There are potential solutions, but none are easy.
Wikipedia could restrict AI companies from scraping its content. But Wikipedia's entire philosophy is built on free access and open licensing. Blocking AI training would require abandoning core principles and would be technically difficult to enforce.
AI companies could pay licensing fees to Wikipedia. OpenAI signed content deals with publishers like The Atlantic and Axel Springer. In theory, they could pay Wikimedia Foundation for training access. But Wikipedia's Creative Commons license already permits commercial use, so there's no legal obligation to negotiate.
Search engines could prioritize linking to Wikipedia instead of showing AI-generated summaries. But Google, Microsoft, and others are heavily invested in AI as the future of search. They're not going to voluntarily reduce their AI features to drive traffic to external sites.
Wikipedia could build its own AI tools and use them to enhance the editing experience or generate draft articles for human review. This might help with editor recruitment and retention. But it doesn't solve the traffic and visibility problem.
The most realistic path forward is that Wikipedia becomes less visible but remains a critical infrastructure that AI companies depend on indirectly. Instead of users reading Wikipedia articles, they'll read AI-generated summaries based on Wikipedia content. Wikipedia becomes plumbing—essential but invisible.
That might be sustainable if donations hold up and the editor community remains active. But it's a much more fragile equilibrium than Wikipedia has operated under for the past 25 years.
The deeper issue is that we're seeing a pattern repeat across the internet. Platforms and companies built enormous value by aggregating user-generated content and open knowledge. Then they used that content to train AI models that compete with the original sources. And the original sources—Wikipedia, news sites, niche forums—start to wither.
It's not malicious. It's just economics. AI companies optimize for user engagement and revenue. If giving direct answers reduces clicks to external sites, that's not their problem to solve.

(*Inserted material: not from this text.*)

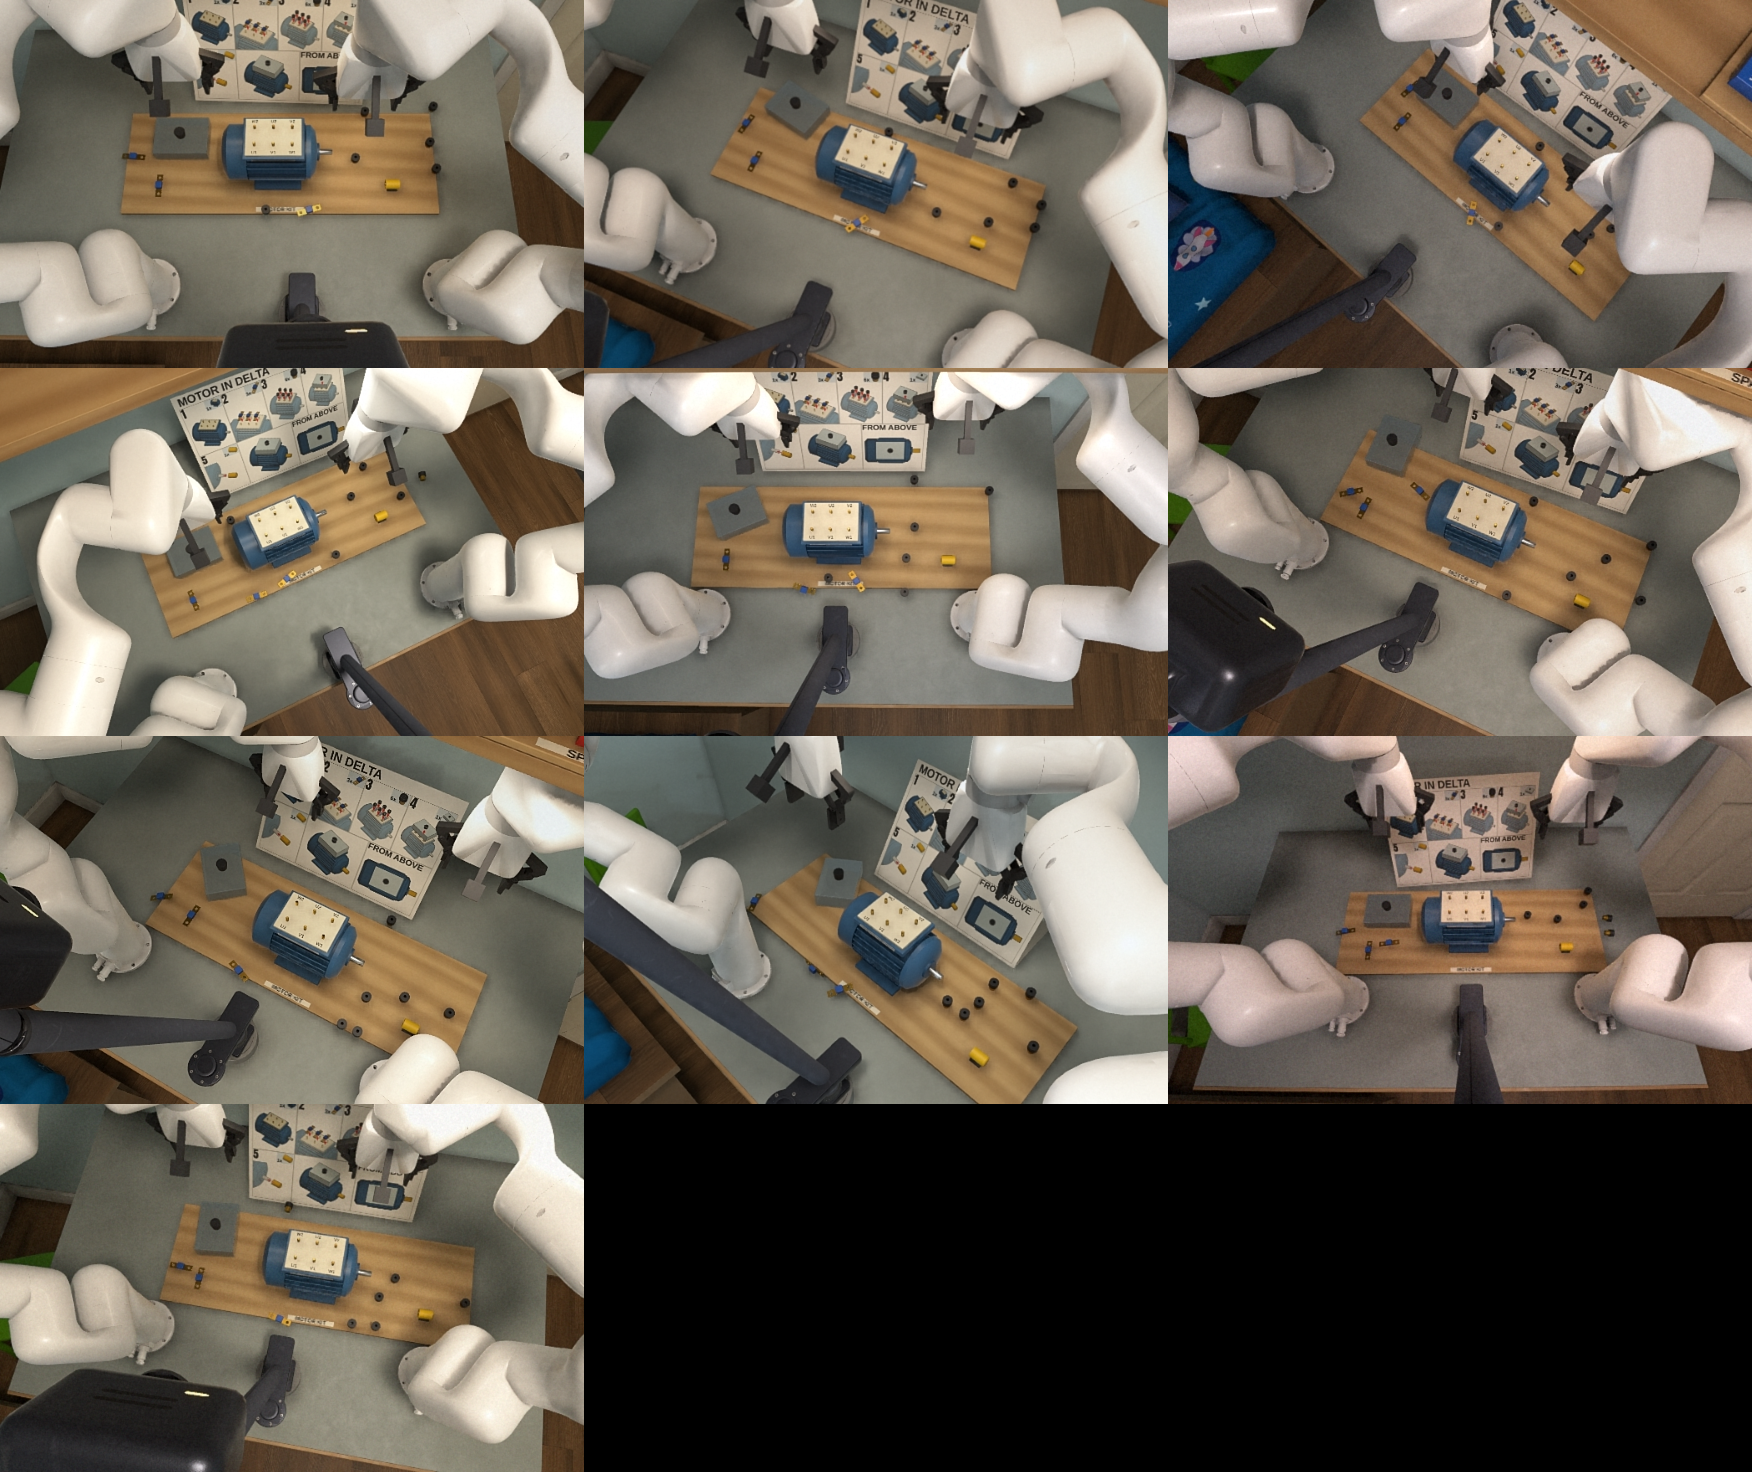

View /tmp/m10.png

But it becomes everyone's problem when the knowledge ecosystem that made AI possible in the first place starts to collapse.
Wikipedia has survived a lot of existential threats. Vandalism, misinformation, funding challenges, editor burnout, competition from other platforms. It's been resilient because the community is committed and the model is flexible.
But this threat is different. It's not something Wikipedia can solve by improving moderation or recruiting more editors. It's a structural shift in how people access information, driven by AI products that used Wikipedia to train but now compete with it for attention.
Wikipedia at 25 should be celebrating a triumph of crowdsourced knowledge. Instead, it's facing a future where it might become invisible infrastructure for AI companies worth trillions, receiving neither recognition nor compensation.
The technology is impressive. The irony is tragic. And the outcome is far from certain.